Woven String Kernels

McEachern, Andrew 30 August 2013 (has links)
Woven string kernels are a form of evolvable, directed, acyclic graphs specialized to perform DNA classification. They are introduced in this thesis, given a rigorous theoretical treatment as a mathematical object, and shown to have a number of interesting properties. Two forms of woven string kernels, uniform and non-uniform, are discussed. The non-uniform woven string kernels are repurposed for use as updating rules for cellular automata. The details of their representation and implementation are presented. A chapter of this thesis is devoted to a visualization technique called non-linear projection, an evolvable form of multidimensional scaling that is used in the analysis of experimental results. The woven string kernels are tested on simple and complex synthetic data as well as biological data, using an evolutionary algorithm to find woven string kernels that are acceptable solutions for classification.
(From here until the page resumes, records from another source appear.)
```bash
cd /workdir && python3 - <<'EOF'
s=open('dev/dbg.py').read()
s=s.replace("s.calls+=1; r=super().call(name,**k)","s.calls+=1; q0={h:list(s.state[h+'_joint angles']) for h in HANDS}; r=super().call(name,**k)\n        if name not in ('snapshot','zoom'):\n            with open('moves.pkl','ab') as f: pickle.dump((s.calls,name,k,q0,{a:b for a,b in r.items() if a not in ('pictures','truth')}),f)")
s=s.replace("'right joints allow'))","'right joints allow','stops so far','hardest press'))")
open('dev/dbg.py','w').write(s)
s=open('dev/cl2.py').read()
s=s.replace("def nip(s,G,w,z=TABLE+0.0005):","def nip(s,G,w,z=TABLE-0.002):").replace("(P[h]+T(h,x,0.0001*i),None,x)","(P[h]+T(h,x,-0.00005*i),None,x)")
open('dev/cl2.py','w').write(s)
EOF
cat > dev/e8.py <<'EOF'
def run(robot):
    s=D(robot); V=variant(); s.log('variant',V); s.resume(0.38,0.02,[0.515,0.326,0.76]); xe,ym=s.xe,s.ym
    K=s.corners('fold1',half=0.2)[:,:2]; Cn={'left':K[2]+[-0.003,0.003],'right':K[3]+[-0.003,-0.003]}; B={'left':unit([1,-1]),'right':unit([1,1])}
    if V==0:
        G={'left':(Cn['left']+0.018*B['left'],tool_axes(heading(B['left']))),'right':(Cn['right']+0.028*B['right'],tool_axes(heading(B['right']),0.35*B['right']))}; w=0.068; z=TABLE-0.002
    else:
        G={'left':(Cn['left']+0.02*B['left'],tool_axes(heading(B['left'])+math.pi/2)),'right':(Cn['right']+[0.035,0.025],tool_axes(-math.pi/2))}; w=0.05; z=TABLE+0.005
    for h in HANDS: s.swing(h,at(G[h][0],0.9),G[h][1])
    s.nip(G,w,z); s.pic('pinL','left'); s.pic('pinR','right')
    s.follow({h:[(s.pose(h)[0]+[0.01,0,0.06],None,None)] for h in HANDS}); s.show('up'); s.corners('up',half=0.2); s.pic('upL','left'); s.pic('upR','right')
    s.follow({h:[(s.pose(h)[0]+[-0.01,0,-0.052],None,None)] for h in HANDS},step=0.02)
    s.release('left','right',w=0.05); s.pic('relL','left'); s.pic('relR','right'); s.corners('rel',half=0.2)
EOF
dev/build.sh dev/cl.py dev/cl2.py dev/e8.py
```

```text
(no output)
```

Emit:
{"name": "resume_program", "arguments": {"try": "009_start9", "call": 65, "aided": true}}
They perform marginally on the simplest synthetic data - based on GC content - for which they are not entirely appropriate. They exhibit perfect classification on the more complex synthetic data and on the biological data. Woven string kernels have a number of parameters including their height, the number of initial strings from which they are built, and the amount of weaving used to generate the final structure. A parameter study shows that these parameters must be set based on the type of data under analysis. Experimentation with woven string kernels as rules for updating cellular automata show that having a larger population and more available colour states are correlated with an increase in performance as apoptotic one dimensional cellular automata. This thesis concludes with directions for future work related to theory and experimentation, for both uniform and non-uniform woven string kernels.